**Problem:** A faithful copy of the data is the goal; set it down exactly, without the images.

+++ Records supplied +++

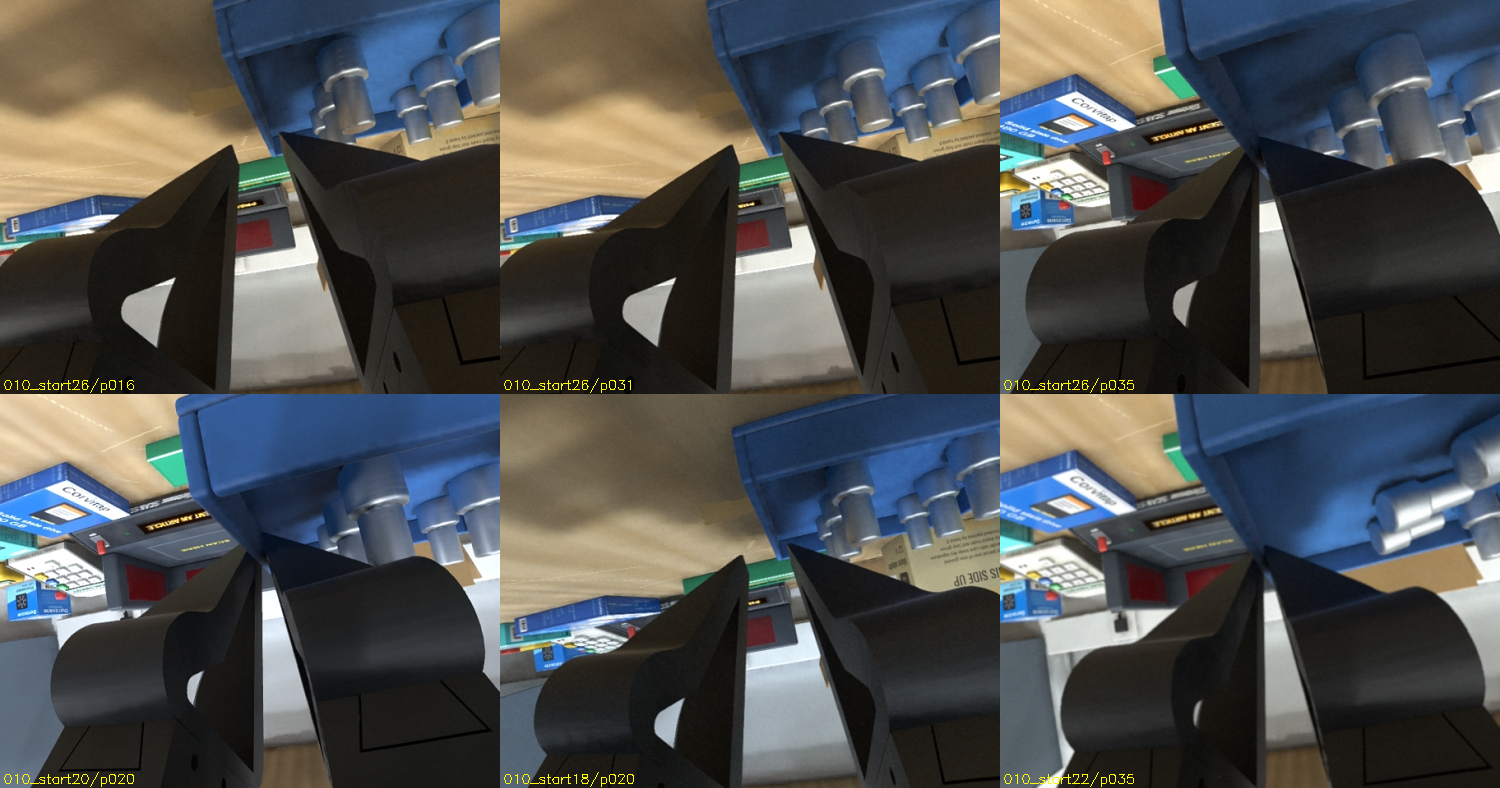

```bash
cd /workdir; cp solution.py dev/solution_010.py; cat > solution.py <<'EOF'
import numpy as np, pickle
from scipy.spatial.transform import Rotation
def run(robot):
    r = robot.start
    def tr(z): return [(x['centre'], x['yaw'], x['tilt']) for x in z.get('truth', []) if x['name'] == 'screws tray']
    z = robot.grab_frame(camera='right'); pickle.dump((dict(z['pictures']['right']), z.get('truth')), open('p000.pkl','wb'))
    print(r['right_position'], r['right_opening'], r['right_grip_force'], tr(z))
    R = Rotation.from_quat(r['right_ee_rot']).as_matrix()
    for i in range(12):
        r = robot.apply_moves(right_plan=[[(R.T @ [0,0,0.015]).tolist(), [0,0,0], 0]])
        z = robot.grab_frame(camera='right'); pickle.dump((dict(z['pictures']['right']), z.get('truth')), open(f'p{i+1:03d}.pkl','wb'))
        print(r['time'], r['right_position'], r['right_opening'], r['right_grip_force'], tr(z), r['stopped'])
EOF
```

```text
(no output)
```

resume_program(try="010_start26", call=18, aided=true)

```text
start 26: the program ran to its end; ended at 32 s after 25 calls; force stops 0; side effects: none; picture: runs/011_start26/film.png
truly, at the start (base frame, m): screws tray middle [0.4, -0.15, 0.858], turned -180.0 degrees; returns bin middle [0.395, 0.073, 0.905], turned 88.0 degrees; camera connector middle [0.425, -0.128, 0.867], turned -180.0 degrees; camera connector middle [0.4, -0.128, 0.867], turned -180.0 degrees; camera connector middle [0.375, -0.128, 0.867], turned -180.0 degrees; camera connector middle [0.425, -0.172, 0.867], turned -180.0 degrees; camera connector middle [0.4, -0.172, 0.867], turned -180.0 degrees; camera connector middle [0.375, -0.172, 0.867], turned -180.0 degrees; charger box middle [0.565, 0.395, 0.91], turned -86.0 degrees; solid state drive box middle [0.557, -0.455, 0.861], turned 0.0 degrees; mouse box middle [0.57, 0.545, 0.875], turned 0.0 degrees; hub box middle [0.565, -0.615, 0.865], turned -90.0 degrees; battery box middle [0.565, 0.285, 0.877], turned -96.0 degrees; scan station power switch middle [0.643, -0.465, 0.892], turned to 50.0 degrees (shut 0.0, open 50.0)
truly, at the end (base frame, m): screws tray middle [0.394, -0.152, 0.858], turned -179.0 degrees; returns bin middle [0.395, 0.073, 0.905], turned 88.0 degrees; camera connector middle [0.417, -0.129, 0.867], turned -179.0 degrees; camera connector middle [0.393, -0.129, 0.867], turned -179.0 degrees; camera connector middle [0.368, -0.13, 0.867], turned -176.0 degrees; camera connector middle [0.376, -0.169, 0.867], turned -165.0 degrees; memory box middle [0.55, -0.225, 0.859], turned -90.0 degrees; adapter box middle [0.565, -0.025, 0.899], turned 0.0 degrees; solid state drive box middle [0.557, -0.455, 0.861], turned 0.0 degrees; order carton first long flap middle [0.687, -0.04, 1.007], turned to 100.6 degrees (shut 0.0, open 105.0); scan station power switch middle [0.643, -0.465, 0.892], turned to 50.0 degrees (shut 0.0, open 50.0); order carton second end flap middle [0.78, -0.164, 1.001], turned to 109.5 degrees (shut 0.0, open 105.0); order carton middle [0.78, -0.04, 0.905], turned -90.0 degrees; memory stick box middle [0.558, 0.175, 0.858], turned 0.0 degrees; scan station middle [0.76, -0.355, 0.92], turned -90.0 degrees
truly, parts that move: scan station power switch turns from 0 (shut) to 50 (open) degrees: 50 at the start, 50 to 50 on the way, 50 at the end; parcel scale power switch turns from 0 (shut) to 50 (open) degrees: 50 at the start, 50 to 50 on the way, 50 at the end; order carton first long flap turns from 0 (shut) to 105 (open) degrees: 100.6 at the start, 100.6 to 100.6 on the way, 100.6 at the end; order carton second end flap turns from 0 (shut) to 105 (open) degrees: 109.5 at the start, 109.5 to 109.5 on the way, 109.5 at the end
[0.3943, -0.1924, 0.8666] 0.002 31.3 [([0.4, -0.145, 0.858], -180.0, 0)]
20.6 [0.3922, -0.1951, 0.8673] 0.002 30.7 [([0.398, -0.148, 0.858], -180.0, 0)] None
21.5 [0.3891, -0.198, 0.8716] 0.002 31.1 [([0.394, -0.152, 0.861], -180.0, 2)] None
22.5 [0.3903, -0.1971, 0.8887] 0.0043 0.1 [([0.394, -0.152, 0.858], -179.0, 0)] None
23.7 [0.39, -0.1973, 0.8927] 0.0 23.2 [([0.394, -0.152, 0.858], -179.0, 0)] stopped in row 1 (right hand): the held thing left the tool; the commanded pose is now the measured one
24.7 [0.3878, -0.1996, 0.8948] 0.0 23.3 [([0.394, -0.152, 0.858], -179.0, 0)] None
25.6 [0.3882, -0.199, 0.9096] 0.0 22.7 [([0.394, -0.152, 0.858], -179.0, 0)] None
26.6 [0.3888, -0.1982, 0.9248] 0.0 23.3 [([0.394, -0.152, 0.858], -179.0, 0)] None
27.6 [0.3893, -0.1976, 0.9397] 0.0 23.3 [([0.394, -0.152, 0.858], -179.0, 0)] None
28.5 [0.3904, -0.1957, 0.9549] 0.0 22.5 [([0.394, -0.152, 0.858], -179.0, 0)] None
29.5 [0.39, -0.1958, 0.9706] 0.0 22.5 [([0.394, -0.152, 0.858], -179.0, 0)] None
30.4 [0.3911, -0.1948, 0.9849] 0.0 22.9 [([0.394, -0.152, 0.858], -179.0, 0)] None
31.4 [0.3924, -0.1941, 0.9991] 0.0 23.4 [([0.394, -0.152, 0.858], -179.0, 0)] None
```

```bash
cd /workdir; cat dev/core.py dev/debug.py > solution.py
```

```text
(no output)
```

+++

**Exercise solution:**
```bash
cd /workdir; cp solution.py dev/solution_010.py; cat > solution.py <<'EOF'
import numpy as np, pickle
from scipy.spatial.transform import Rotation
def run(robot):
    r = robot.start
    def tr(z): return [(x['centre'], x['yaw'], x['tilt']) for x in z.get('truth', []) if x['name'] == 'screws tray']
    z = robot.grab_frame(camera='right'); pickle.dump((dict(z['pictures']['right']), z.get('truth')), open('p000.pkl','wb'))
    print(r['right_position'], r['right_opening'], r['right_grip_force'], tr(z))
    R = Rotation.from_quat(r['right_ee_rot']).as_matrix()
    for i in range(12):
        r = robot.apply_moves(right_plan=[[(R.T @ [0,0,0.015]).tolist(), [0,0,0], 0]])
        z = robot.grab_frame(camera='right'); pickle.dump((dict(z['pictures']['right']), z.get('truth')), open(f'p{i+1:03d}.pkl','wb'))
        print(r['time'], r['right_position'], r['right_opening'], r['right_grip_force'], tr(z), r['stopped'])
EOF
```

```text
(no output)
```

resume_program(try="010_start26", call=18, aided=true)

```text
start 26: the program ran to its end; ended at 32 s after 25 calls; force stops 0; side effects: none; picture: runs/011_start26/film.png
truly, at the start (base frame, m): screws tray middle [0.4, -0.15, 0.858], turned -180.0 degrees; returns bin middle [0.395, 0.073, 0.905], turned 88.0 degrees; camera connector middle [0.425, -0.128, 0.867], turned -180.0 degrees; camera connector middle [0.4, -0.128, 0.867], turned -180.0 degrees; camera connector middle [0.375, -0.128, 0.867], turned -180.0 degrees; camera connector middle [0.425, -0.172, 0.867], turned -180.0 degrees; camera connector middle [0.4, -0.172, 0.867], turned -180.0 degrees; camera connector middle [0.375, -0.172, 0.867], turned -180.0 degrees; charger box middle [0.565, 0.395, 0.91], turned -86.0 degrees; solid state drive box middle [0.557, -0.455, 0.861], turned 0.0 degrees; mouse box middle [0.57, 0.545, 0.875], turned 0.0 degrees; hub box middle [0.565, -0.615, 0.865], turned -90.0 degrees; battery box middle [0.565, 0.285, 0.877], turned -96.0 degrees; scan station power switch middle [0.643, -0.465, 0.892], turned to 50.0 degrees (shut 0.0, open 50.0)
truly, at the end (base frame, m): screws tray middle [0.394, -0.152, 0.858], turned -179.0 degrees; returns bin middle [0.395, 0.073, 0.905], turned 88.0 degrees; camera connector middle [0.417, -0.129, 0.867], turned -179.0 degrees; camera connector middle [0.393, -0.129, 0.867], turned -179.0 degrees; camera connector middle [0.368, -0.13, 0.867], turned -176.0 degrees; camera connector middle [0.376, -0.169, 0.867], turned -165.0 degrees; memory box middle [0.55, -0.225, 0.859], turned -90.0 degrees; adapter box middle [0.565, -0.025, 0.899], turned 0.0 degrees; solid state drive box middle [0.557, -0.455, 0.861], turned 0.0 degrees; order carton first long flap middle [0.687, -0.04, 1.007], turned to 100.6 degrees (shut 0.0, open 105.0); scan station power switch middle [0.643, -0.465, 0.892], turned to 50.0 degrees (shut 0.0, open 50.0); order carton second end flap middle [0.78, -0.164, 1.001], turned to 109.5 degrees (shut 0.0, open 105.0); order carton middle [0.78, -0.04, 0.905], turned -90.0 degrees; memory stick box middle [0.558, 0.175, 0.858], turned 0.0 degrees; scan station middle [0.76, -0.355, 0.92], turned -90.0 degrees
truly, parts that move: scan station power switch turns from 0 (shut) to 50 (open) degrees: 50 at the start, 50 to 50 on the way, 50 at the end; parcel scale power switch turns from 0 (shut) to 50 (open) degrees: 50 at the start, 50 to 50 on the way, 50 at the end; order carton first long flap turns from 0 (shut) to 105 (open) degrees: 100.6 at the start, 100.6 to 100.6 on the way, 100.6 at the end; order carton second end flap turns from 0 (shut) to 105 (open) degrees: 109.5 at the start, 109.5 to 109.5 on the way, 109.5 at the end
[0.3943, -0.1924, 0.8666] 0.002 31.3 [([0.4, -0.145, 0.858], -180.0, 0)]
20.6 [0.3922, -0.1951, 0.8673] 0.002 30.7 [([0.398, -0.148, 0.858], -180.0, 0)] None
21.5 [0.3891, -0.198, 0.8716] 0.002 31.1 [([0.394, -0.152, 0.861], -180.0, 2)] None
22.5 [0.3903, -0.1971, 0.8887] 0.0043 0.1 [([0.394, -0.152, 0.858], -179.0, 0)] None
23.7 [0.39, -0.1973, 0.8927] 0.0 23.2 [([0.394, -0.152, 0.858], -179.0, 0)] stopped in row 1 (right hand): the held thing left the tool; the commanded pose is now the measured one
24.7 [0.3878, -0.1996, 0.8948] 0.0 23.3 [([0.394, -0.152, 0.858], -179.0, 0)] None
25.6 [0.3882, -0.199, 0.9096] 0.0 22.7 [([0.394, -0.152, 0.858], -179.0, 0)] None
26.6 [0.3888, -0.1982, 0.9248] 0.0 23.3 [([0.394, -0.152, 0.858], -179.0, 0)] None
27.6 [0.3893, -0.1976, 0.9397] 0.0 23.3 [([0.394, -0.152, 0.858], -179.0, 0)] None
28.5 [0.3904, -0.1957, 0.9549] 0.0 22.5 [([0.394, -0.152, 0.858], -179.0, 0)] None
29.5 [0.39, -0.1958, 0.9706] 0.0 22.5 [([0.394, -0.152, 0.858], -179.0, 0)] None
30.4 [0.3911, -0.1948, 0.9849] 0.0 22.9 [([0.394, -0.152, 0.858], -179.0, 0)] None
31.4 [0.3924, -0.1941, 0.9991] 0.0 23.4 [([0.394, -0.152, 0.858], -179.0, 0)] None
```

```bash
cd /workdir; cat dev/core.py dev/debug.py > solution.py
```

```text
(no output)
```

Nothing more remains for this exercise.